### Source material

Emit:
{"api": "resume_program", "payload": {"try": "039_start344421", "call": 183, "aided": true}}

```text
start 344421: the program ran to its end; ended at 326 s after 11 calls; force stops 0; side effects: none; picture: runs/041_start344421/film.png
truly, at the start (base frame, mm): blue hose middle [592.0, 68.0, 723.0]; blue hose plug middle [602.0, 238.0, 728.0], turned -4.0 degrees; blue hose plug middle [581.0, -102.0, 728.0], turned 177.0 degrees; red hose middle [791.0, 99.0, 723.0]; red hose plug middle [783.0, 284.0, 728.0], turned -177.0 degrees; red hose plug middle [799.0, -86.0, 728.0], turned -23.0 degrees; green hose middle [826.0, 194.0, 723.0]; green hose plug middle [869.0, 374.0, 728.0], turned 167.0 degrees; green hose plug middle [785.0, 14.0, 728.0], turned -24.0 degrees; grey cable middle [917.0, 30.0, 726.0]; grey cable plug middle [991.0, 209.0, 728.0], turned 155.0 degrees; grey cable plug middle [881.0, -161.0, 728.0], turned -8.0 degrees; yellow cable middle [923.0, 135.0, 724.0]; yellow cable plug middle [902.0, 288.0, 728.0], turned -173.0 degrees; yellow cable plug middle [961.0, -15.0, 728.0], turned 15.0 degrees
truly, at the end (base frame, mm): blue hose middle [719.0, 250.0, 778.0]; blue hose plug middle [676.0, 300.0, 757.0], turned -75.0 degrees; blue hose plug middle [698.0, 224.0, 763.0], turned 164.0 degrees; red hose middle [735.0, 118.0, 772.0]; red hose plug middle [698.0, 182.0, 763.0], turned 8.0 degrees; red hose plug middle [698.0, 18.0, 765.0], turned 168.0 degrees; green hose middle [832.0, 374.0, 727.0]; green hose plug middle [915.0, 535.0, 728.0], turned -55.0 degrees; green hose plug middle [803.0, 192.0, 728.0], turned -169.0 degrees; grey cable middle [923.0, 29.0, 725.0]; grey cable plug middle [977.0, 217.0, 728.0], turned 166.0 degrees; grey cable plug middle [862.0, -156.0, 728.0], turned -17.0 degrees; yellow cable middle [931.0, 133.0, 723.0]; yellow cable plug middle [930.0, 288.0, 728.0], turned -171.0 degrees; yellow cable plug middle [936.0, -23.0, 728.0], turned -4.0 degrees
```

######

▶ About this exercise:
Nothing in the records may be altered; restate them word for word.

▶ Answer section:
Emit:
{"api": "resume_program", "payload": {"try": "039_start344421", "call": 183, "aided": true}}

```text
start 344421: the program ran to its end; ended at 326 s after 11 calls; force stops 0; side effects: none; picture: runs/041_start344421/film.png
truly, at the start (base frame, mm): blue hose middle [592.0, 68.0, 723.0]; blue hose plug middle [602.0, 238.0, 728.0], turned -4.0 degrees; blue hose plug middle [581.0, -102.0, 728.0], turned 177.0 degrees; red hose middle [791.0, 99.0, 723.0]; red hose plug middle [783.0, 284.0, 728.0], turned -177.0 degrees; red hose plug middle [799.0, -86.0, 728.0], turned -23.0 degrees; green hose middle [826.0, 194.0, 723.0]; green hose plug middle [869.0, 374.0, 728.0], turned 167.0 degrees; green hose plug middle [785.0, 14.0, 728.0], turned -24.0 degrees; grey cable middle [917.0, 30.0, 726.0]; grey cable plug middle [991.0, 209.0, 728.0], turned 155.0 degrees; grey cable plug middle [881.0, -161.0, 728.0], turned -8.0 degrees; yellow cable middle [923.0, 135.0, 724.0]; yellow cable plug middle [902.0, 288.0, 728.0], turned -173.0 degrees; yellow cable plug middle [961.0, -15.0, 728.0], turned 15.0 degrees
truly, at the end (base frame, mm): blue hose middle [719.0, 250.0, 778.0]; blue hose plug middle [676.0, 300.0, 757.0], turned -75.0 degrees; blue hose plug middle [698.0, 224.0, 763.0], turned 164.0 degrees; red hose middle [735.0, 118.0, 772.0]; red hose plug middle [698.0, 182.0, 763.0], turned 8.0 degrees; red hose plug middle [698.0, 18.0, 765.0], turned 168.0 degrees; green hose middle [832.0, 374.0, 727.0]; green hose plug middle [915.0, 535.0, 728.0], turned -55.0 degrees; green hose plug middle [803.0, 192.0, 728.0], turned -169.0 degrees; grey cable middle [923.0, 29.0, 725.0]; grey cable plug middle [977.0, 217.0, 728.0], turned 166.0 degrees; grey cable plug middle [862.0, -156.0, 728.0], turned -17.0 degrees; yellow cable middle [931.0, 133.0, 723.0]; yellow cable plug middle [930.0, 288.0, 728.0], turned -171.0 degrees; yellow cable plug middle [936.0, -23.0, 728.0], turned -4.0 degrees
```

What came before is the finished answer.